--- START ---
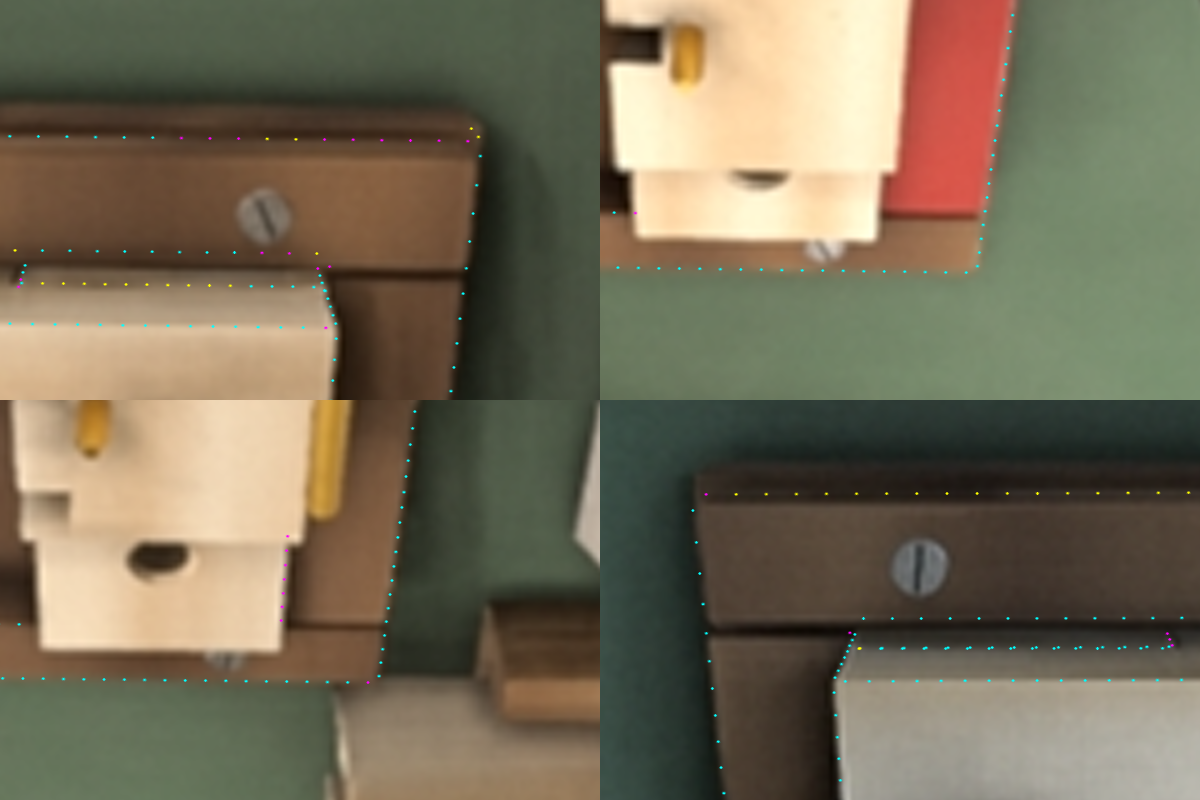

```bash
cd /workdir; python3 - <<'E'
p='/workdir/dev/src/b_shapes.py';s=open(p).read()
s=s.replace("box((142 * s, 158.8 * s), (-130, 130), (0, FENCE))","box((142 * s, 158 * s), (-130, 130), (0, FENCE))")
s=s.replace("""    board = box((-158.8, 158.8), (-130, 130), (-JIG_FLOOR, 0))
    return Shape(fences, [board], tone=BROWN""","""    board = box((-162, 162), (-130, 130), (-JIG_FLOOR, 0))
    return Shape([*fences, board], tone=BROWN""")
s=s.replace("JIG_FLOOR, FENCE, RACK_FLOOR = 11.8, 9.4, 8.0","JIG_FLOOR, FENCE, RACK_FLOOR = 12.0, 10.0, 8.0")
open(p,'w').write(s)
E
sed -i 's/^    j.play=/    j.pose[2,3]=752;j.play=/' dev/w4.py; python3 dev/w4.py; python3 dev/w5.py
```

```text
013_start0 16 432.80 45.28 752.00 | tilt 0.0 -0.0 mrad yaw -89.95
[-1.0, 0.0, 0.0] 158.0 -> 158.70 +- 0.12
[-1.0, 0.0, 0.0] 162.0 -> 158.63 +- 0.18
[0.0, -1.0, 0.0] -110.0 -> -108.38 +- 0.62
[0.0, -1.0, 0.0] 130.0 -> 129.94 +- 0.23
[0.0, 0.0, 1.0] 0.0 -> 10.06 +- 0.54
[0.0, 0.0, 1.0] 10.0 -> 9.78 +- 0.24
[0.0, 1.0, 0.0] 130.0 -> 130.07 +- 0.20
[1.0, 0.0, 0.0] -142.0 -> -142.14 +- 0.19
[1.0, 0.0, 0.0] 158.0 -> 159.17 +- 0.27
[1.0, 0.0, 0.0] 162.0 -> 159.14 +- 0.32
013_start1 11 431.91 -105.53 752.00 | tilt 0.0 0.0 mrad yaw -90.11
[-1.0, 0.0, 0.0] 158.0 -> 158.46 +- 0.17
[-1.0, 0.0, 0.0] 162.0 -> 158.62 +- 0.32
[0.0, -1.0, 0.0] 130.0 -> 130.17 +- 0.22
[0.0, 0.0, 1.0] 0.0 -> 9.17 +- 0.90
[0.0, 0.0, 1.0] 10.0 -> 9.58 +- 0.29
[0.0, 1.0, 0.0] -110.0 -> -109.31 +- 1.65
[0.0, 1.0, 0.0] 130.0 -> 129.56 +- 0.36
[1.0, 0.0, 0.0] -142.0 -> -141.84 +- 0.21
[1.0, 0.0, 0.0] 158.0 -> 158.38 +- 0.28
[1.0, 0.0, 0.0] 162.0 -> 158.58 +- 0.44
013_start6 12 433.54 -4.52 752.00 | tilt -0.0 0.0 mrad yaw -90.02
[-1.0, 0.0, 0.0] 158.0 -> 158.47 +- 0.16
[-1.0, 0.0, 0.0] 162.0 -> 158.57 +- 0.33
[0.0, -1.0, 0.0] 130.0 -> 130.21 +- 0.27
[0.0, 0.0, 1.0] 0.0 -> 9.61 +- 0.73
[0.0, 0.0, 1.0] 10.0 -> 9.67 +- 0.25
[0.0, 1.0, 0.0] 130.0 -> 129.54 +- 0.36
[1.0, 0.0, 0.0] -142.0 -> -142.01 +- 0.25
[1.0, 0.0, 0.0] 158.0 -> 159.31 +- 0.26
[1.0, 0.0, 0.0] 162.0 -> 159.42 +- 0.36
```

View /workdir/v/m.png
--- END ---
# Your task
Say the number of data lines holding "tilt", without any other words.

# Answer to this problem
3